Penerbitan Obligasi Korporasi 2021 Diprediksi Lebih Ramai

    Penerbitan surat utang korporasi tahun ini diproyeksikan sekitar Rp. 122-159 triliun.

    REPUBLIKA.CO.ID, JAKARTA – Penerbitan surat utang atau obligasi korporasi pada 2021 diperkirakan akan lebih semarak dibandingkan tahun lalu. Salah satu pemicunya adalah perkembangan perbaikan ekonomi tahun ini.

    “Kami memperkirakan penerbitan surat utang tahun ini relatif lebih baik,” kata Kepala Riset Ekonomi Lembaga Pemeringkat Efek Indonesia (Pefindo), Fikri C Permana, Senin (19/4).

    Pefindo memproyeksikan penerbitan surat utang korporasi pada 2021 berkisar Rp. 122 triliun sampai dengan Rp. 159 triliun. Selain masih terpengaruh oleh pemulihan ekonomi, hal ini sejalan dengan jumlah surat utang yang jatuh tempo pada tahun 2021 yang mencapai Rp 125,4 triliun.

    “Kami berharap jumlah utang yang jatuh tempo bisa dibiayai kembali sehingga pada 2021 lebih banyak surat utang yang diterbitkan dibandingkan surat utang yang jatuh tempo,” jelas Fikri.
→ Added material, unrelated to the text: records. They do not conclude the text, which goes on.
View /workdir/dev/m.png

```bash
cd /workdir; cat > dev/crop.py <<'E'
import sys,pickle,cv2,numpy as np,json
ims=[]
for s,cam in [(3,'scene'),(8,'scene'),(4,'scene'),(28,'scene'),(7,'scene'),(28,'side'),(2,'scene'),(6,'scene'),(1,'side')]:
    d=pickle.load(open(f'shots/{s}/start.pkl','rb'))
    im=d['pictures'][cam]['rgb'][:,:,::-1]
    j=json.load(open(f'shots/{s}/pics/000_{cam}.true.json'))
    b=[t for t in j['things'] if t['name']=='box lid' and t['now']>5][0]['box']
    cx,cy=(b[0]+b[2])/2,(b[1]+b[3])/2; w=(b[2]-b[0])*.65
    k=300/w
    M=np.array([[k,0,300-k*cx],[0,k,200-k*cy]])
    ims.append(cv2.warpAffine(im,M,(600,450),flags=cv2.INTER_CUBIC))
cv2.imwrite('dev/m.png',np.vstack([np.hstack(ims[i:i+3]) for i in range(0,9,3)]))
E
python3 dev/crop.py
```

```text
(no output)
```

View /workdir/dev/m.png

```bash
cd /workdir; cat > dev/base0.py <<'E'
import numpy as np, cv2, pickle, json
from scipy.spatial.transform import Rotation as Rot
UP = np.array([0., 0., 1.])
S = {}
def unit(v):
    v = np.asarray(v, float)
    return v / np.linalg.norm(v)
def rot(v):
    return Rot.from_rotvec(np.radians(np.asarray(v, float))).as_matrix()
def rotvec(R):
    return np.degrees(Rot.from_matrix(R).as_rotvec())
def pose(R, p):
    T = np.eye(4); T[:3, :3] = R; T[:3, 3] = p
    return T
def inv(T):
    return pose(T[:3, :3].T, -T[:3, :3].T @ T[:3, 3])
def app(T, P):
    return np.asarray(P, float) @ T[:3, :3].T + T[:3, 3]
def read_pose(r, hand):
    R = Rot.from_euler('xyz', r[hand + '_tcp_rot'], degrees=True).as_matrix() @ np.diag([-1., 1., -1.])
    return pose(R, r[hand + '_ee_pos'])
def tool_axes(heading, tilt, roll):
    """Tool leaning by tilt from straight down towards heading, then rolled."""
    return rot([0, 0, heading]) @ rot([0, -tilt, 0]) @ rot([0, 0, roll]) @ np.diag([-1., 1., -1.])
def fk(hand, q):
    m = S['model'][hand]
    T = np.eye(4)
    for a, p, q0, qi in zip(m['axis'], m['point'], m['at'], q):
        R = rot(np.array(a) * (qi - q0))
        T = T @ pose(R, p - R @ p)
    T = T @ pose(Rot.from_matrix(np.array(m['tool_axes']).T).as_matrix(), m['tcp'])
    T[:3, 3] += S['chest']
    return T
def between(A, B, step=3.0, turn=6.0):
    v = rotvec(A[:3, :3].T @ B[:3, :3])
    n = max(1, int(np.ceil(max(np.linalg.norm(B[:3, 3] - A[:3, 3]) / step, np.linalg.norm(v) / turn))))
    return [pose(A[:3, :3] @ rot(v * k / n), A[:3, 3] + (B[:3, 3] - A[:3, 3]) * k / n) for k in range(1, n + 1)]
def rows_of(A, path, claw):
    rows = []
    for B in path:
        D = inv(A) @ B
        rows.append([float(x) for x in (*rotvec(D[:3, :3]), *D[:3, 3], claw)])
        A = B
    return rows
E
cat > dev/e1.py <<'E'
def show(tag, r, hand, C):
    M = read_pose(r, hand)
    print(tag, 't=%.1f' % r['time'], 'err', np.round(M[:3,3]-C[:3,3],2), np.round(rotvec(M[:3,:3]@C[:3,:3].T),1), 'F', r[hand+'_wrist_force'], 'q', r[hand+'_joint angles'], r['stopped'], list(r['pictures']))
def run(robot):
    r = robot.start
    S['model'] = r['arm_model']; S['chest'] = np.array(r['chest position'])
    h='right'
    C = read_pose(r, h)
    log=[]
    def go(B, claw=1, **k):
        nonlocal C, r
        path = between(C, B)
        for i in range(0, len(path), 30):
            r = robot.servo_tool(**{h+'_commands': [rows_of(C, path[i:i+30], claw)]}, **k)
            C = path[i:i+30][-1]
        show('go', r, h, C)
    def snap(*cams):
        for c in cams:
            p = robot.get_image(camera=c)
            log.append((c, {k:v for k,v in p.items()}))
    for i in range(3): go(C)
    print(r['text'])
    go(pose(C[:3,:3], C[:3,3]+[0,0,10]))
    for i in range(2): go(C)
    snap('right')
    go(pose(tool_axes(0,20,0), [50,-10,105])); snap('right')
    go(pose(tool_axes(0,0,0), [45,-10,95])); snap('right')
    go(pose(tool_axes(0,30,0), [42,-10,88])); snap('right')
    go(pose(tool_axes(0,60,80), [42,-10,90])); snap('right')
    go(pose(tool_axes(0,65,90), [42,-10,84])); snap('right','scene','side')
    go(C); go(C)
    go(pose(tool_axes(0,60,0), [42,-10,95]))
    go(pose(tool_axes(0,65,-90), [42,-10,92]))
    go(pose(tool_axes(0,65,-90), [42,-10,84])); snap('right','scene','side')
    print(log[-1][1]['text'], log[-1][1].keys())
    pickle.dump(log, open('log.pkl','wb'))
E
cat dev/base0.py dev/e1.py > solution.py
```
    Namun, Fikri menegaskan hal itu belum bisa dipastikan mengingat berbagai risiko yang mungkin terjadi seperti pada 2020. Awal tahun lalu, Pefindo memproyeksikan penerbitan surat utang perseroan pada 2020 mencapai Rp 158,5 triliun.

    Namun, pandemi tersebut membuat Pefindo merevisi proyeksi penerbitan surat utang korporasi tahun 2020 di kisaran Rp 88,4 triliun hingga Rp 106,7 triliun. Pada akhir tahun lalu, realisasi penerbitan surat utang perseroan mencapai Rp 96,6 triliun.

    Sementara itu, Kepala Divisi Pemeringkatan Perusahaan Pefindo Niken Indriarsih menilai penerbitan surat utang pada kuartal I 2021 menunjukkan tren positif. Secara nasional, penerbitan surat utang meningkat sekitar 16% pada kuartal I 2021 menjadi Rp 23,2 triliun dari Rp 20 triliun pada kuartal I 2020.

    Niken melihat penerbitan surat utang pada kuartal mendatang cenderung terus meningkat. “Kalau misalnya pertumbuhan ekonomi bisa lebih baik ke depan seiring dengan program vaksinasi pemerintah yang berjalan sesuai jadwal, maka penerbitan obligasi ini bisa terus meningkat,” kata Niken.

    Per 15 April 2021, menurut Niken, Pefindo telah mendapat mandat untuk menerbitkan obligasi dari 39 perusahaan dengan nilai emisi Rp 45,2 triliun. Penerbitan obligasi tersebut didominasi oleh Penawaran Umum Berkelanjutan (PUB) sebesar Rp 16,3 triliun.